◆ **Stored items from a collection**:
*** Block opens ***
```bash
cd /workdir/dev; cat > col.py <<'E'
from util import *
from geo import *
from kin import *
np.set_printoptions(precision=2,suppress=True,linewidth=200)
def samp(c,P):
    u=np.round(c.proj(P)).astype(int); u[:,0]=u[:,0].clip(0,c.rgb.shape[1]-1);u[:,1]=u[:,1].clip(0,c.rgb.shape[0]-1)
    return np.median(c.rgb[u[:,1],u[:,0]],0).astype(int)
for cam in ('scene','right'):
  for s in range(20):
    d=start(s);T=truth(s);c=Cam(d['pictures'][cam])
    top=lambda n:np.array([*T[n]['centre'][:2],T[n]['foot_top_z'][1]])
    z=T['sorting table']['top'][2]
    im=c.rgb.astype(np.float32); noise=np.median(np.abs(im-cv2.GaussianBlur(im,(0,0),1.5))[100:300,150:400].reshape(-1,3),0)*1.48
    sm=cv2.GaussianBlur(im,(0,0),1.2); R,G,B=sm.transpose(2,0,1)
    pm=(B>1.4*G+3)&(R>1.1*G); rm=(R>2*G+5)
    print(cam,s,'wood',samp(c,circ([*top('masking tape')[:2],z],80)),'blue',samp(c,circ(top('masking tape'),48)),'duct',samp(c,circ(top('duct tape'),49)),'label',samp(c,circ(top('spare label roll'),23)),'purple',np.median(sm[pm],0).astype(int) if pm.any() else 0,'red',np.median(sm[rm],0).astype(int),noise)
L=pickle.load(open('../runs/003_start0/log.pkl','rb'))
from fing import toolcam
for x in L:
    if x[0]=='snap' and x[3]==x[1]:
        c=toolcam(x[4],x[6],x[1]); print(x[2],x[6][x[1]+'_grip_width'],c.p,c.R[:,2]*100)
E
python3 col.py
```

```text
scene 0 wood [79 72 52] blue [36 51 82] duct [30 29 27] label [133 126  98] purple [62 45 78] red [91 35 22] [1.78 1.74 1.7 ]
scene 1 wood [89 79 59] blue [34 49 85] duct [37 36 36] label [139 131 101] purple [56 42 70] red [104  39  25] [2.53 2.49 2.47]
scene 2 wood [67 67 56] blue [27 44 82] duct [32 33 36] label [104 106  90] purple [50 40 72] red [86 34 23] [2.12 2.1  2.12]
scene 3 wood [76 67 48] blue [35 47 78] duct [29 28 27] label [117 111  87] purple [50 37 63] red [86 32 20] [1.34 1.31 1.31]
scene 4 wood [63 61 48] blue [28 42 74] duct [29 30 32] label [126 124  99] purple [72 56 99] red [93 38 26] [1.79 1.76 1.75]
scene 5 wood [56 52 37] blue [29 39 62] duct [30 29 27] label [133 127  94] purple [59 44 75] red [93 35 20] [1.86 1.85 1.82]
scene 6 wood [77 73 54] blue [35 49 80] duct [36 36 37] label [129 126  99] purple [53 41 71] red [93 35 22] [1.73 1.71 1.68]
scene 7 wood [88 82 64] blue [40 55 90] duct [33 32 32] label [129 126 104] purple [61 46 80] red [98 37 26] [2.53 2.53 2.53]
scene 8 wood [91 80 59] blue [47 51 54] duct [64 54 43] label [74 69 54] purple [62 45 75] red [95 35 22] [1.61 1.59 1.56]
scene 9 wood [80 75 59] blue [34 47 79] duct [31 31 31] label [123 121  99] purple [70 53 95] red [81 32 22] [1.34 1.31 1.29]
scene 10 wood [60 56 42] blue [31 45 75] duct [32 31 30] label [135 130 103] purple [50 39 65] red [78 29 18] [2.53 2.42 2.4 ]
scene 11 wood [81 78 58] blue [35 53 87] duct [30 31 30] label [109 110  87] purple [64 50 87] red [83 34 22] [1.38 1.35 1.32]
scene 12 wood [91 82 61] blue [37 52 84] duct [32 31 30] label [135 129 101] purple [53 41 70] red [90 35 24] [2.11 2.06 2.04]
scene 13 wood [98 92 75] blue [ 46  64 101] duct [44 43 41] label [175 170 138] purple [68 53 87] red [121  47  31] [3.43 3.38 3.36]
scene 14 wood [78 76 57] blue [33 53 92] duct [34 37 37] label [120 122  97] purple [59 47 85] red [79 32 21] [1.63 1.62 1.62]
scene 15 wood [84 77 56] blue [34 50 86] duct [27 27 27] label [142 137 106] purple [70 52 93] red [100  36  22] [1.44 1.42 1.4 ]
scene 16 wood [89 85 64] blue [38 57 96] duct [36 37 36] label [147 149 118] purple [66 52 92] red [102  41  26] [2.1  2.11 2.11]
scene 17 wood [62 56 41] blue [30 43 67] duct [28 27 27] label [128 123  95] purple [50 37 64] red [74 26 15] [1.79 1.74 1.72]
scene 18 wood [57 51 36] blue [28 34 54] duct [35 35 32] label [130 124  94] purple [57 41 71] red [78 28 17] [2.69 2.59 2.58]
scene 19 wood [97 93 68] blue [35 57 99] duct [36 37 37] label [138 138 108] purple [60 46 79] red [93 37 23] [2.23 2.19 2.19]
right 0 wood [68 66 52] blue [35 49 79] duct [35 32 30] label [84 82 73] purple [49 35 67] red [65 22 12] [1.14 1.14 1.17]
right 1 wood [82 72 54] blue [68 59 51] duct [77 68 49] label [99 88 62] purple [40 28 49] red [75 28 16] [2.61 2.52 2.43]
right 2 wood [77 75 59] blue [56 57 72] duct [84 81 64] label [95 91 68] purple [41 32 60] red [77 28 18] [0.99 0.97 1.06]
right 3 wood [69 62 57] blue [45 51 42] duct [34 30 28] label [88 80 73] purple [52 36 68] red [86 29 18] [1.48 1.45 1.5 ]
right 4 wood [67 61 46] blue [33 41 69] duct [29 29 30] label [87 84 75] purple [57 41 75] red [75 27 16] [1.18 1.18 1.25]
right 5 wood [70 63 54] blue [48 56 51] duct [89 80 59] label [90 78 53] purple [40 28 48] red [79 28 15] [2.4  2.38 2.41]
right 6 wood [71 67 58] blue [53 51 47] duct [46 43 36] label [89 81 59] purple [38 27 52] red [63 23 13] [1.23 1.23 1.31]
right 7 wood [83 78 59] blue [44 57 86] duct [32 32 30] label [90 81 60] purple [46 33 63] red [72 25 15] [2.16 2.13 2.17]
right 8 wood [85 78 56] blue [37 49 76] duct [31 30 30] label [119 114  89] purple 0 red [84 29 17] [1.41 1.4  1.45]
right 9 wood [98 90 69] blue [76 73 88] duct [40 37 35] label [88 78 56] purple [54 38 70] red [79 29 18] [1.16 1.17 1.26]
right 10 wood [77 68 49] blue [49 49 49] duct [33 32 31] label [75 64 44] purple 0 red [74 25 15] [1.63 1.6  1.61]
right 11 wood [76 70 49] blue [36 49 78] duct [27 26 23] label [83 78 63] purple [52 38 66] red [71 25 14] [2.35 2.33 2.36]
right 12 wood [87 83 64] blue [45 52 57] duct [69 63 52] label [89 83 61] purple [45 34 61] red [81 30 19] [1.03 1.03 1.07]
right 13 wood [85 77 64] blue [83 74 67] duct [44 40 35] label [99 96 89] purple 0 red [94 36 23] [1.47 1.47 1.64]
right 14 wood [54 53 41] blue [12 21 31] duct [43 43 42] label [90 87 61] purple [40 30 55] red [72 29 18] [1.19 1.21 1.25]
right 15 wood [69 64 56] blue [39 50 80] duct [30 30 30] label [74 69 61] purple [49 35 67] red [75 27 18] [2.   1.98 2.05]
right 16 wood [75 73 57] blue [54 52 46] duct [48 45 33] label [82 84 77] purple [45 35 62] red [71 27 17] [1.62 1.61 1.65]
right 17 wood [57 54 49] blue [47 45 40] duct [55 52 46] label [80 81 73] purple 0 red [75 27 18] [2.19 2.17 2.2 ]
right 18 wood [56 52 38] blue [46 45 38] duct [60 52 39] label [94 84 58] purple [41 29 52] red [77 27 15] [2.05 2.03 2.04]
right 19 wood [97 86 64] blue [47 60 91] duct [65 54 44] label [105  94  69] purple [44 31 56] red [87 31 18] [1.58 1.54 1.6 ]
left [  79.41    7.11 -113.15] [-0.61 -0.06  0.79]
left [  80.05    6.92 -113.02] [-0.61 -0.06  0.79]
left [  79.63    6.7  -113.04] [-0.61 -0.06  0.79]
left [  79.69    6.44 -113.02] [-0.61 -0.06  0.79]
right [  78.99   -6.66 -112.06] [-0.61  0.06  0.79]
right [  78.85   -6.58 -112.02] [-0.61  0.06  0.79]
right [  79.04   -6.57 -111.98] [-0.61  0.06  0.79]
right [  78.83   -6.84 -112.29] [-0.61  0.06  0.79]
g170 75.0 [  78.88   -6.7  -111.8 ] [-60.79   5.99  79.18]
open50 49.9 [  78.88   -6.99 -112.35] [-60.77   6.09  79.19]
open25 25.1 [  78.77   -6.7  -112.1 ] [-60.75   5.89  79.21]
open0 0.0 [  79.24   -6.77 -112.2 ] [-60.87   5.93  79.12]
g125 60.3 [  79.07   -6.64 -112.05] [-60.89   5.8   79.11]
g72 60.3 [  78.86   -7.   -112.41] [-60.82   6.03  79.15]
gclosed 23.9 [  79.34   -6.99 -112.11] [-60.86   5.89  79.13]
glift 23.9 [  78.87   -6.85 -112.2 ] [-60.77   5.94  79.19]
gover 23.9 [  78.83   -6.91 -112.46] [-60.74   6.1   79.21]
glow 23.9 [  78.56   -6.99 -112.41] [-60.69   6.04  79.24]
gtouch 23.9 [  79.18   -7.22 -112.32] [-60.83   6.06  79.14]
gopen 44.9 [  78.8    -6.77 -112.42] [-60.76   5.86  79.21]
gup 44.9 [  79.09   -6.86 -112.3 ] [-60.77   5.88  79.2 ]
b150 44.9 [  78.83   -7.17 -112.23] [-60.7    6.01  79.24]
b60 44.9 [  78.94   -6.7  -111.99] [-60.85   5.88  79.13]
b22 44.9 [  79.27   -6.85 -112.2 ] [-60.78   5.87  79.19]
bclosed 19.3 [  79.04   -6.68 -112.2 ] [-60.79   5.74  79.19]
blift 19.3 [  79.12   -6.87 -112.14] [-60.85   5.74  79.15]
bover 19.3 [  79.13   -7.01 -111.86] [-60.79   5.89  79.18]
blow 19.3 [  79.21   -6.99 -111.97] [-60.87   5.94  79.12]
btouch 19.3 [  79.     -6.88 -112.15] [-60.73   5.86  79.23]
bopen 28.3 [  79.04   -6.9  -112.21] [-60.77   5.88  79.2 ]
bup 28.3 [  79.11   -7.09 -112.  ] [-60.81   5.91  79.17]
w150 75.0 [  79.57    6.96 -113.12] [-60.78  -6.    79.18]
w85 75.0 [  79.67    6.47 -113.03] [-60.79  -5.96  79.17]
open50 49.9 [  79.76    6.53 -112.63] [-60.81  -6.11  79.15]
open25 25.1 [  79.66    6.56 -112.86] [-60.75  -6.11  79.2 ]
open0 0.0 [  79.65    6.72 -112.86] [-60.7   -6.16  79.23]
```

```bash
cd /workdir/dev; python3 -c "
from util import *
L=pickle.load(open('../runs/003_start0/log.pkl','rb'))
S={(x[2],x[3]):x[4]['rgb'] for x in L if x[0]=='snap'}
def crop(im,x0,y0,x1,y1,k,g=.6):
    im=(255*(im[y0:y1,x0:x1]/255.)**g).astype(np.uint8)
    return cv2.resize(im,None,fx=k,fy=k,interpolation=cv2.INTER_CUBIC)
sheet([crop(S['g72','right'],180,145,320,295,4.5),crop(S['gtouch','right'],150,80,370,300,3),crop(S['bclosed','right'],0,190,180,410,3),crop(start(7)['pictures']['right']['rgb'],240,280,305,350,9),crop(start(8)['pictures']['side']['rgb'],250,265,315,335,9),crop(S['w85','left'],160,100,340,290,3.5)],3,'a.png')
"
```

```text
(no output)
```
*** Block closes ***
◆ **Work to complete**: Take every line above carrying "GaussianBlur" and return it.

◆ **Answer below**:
    im=c.rgb.astype(np.float32); noise=np.median(np.abs(im-cv2.GaussianBlur(im,(0,0),1.5))[100:300,150:400].reshape(-1,3),0)*1.48
    sm=cv2.GaussianBlur(im,(0,0),1.2); R,G,B=sm.transpose(2,0,1)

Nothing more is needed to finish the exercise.